Großbritannien ist das erste Land in Europa, das Diskriminierung aufgrund der Kaste verbietet

  • Post-Typ / Allgemeine Nachrichten
  • Datum / 25 April 2013

Das Oberhaus des Parlaments des Vereinigten Königreichs hat sich Anfang dieser Woche darauf geeinigt, Diskriminierung aufgrund der Kaste zu verbieten.

Die Abstimmung stellt einen Sieg für Aktivisten dar, die argumentierten, dass ähnliche Gesetze gegen Diskriminierung in Indien auch im Vereinigten Königreich erforderlich seien. Das Vereinigte Königreich dürfte nun das erste Land in Europa sein, das Diskriminierung aufgrund der „Kaste“ verbietet.

Am Montagabend stimmten die Mitglieder des Oberhauses mit 181 zu 168 Stimmen dafür, ihren ursprünglichen Änderungsantrag beizubehalten, der die Kastenzugehörigkeit als geschütztes Merkmal (als Aspekt der Rasse) im Gleichstellungsgesetz verankert. Das Oberhaus hatte bereits im März dafür gestimmt , was damals als Erfolg gefeiert wurde. Die Entscheidung vom März wurde jedoch später vom Unterhaus abgelehnt. Babu Gogineni, der internationale Direktor der IHEU in Indien, sagte im März über die erste erfolgreiche Abstimmung im Oberhaus: „Dies ist ein sehr positiver Schritt und ein Sieg des gesunden Menschenverstands in Großbritannien. Es ist verständlich, dass eine importierte Form der Diskriminierung ein sensibles Thema ist, aber das sollte nicht bedeuten, dass die Regierung eine ernsthafte Bedrohung der Rechte und Freiheiten ihrer Bürger ignoriert oder verharmlost. Wir wissen aus Erfahrung, dass ein ausdrückliches Verbot der Kastendiskriminierung nicht alles löst; Kastendiskriminierung wurde in Indien 1947 verboten, ist aber nach wie vor ein tief verwurzeltes soziales Problem, das Millionen von Menschen betrifft. Rechtliche Abschreckung ist jedoch ein wirksames Mittel, um der unmenschlichen und erniedrigenden Diskriminierung aufgrund der Kaste entgegenzuwirken.“

Die Abstimmung in dieser Woche hat die Regierung dazu veranlasst, dem Prinzip endgültig zuzustimmen und einen Änderungsantrag eingebracht, der Regelungen zur Einbeziehung der Kaste als einen Aspekt der Rasse vorsehen würde (gemäß Abschnitt 9(5) des Equality Act 2010).

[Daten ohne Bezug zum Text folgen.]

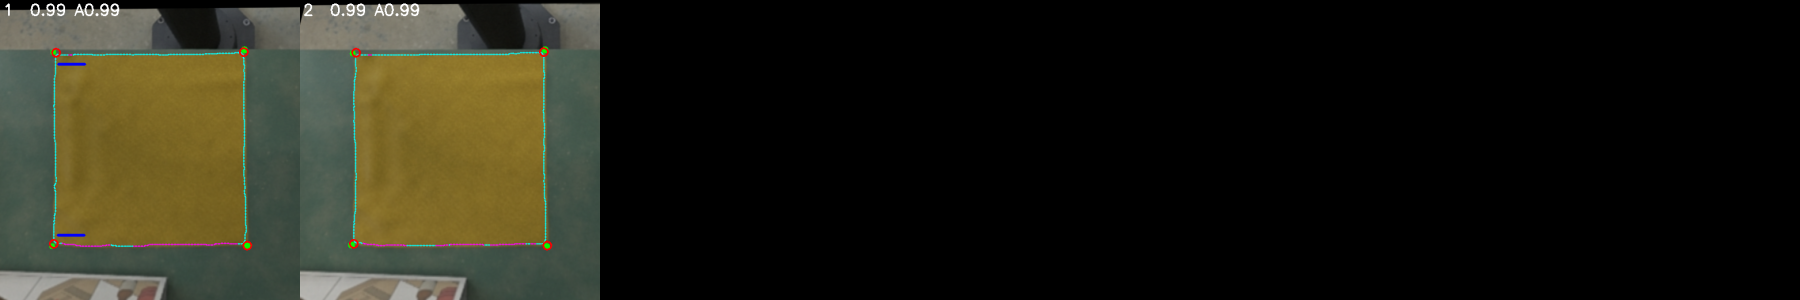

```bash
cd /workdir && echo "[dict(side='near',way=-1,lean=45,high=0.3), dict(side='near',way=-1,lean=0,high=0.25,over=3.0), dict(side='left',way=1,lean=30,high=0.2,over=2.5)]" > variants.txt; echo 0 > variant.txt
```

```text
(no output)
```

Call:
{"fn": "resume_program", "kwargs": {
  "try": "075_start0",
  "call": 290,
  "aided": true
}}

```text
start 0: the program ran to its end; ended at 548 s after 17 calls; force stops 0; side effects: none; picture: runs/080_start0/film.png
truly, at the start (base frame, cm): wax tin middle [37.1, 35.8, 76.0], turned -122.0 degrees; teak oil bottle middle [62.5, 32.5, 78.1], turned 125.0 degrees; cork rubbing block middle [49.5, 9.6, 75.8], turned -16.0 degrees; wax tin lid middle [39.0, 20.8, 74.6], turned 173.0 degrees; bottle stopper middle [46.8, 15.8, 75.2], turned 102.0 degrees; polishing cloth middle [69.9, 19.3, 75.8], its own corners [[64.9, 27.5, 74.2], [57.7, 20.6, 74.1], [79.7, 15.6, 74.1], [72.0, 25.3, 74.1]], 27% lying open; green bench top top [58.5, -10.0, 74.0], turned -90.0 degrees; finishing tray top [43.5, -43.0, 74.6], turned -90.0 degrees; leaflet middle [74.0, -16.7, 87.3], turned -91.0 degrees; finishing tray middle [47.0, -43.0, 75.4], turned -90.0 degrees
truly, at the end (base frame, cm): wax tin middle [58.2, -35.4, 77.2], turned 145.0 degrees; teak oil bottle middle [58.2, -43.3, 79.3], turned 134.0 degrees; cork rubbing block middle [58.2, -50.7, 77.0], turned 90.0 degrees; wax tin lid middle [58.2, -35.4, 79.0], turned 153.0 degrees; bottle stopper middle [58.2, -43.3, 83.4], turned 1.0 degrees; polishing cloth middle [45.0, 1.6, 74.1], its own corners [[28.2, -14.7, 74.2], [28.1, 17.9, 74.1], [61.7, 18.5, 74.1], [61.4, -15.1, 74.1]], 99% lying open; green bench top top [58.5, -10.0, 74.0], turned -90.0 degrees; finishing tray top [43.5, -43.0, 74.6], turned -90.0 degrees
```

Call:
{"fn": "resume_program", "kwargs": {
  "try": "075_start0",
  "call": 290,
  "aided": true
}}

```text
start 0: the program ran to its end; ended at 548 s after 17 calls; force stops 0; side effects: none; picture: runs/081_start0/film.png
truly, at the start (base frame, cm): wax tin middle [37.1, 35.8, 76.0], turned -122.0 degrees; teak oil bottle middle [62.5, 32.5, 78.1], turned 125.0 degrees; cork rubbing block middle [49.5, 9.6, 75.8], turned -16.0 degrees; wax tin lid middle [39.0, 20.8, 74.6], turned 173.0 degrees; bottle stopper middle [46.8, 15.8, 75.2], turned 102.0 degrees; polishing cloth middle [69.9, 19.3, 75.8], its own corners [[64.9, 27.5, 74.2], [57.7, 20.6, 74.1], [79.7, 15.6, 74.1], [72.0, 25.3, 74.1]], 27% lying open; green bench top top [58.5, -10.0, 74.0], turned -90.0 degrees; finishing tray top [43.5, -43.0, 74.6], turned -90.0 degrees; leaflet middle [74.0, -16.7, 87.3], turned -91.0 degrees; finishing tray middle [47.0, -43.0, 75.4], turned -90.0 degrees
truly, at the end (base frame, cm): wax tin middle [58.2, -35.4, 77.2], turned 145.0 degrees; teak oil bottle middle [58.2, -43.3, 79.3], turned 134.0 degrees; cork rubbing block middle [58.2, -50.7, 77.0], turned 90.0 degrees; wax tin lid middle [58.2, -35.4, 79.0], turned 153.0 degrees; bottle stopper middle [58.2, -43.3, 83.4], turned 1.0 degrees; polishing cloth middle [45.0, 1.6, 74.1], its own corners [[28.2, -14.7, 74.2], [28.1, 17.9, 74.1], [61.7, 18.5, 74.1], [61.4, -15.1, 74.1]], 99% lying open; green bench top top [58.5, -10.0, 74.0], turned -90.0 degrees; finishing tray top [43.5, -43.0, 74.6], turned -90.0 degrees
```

Die britische National Secular Society (NSS) begrüßte die Nachricht . Keith Porteous Wood, Geschäftsführer der NSS, kommentierte: „Wir freuen uns sehr, dass die Regierung sich verpflichtet hat, sicherzustellen, dass Diskriminierung aufgrund der Kaste denselben gesetzlichen Schutz genießt wie andere geschützte Merkmale. Zu viele britische Bürgerinnen und Bürger haben Diskriminierung aufgrund ihrer Kaste erlitten. Unsere Gleichstellungsgesetzgebung sendet nun ein klares Signal, dass dies nicht länger toleriert wird, und gibt Zehntausenden britischen Asiaten Hoffnung, deren Leben durch solche Vorurteile beeinträchtigt wird. … Wir sind stolz darauf, dass Großbritannien als erstes europäisches Land dieses Gesetz verabschiedet hat, und hoffen, dass andere Länder, in denen Kastendiskriminierung praktiziert wird, dem Beispiel Indiens und nun auch Großbritanniens folgen werden.“

Die Bekämpfung von Kastendiskriminierung, insbesondere in Indien, ist seit vielen Jahren ein politisches Anliegen der Internationalen Humanistischen und Ethischen Union (IHEU). Die IHEU-Delegation beim Menschenrechtsrat in Genf kritisierte Großbritannien im vergangenen Jahr dafür, nicht auf einen Bericht reagiert zu haben, der nahelegte, dass Kastendiskriminierung unter einem Teil der 50,000 bis 200,000 Angehörigen „niedriger Kasten“ in Großbritannien ein Problem darstellt.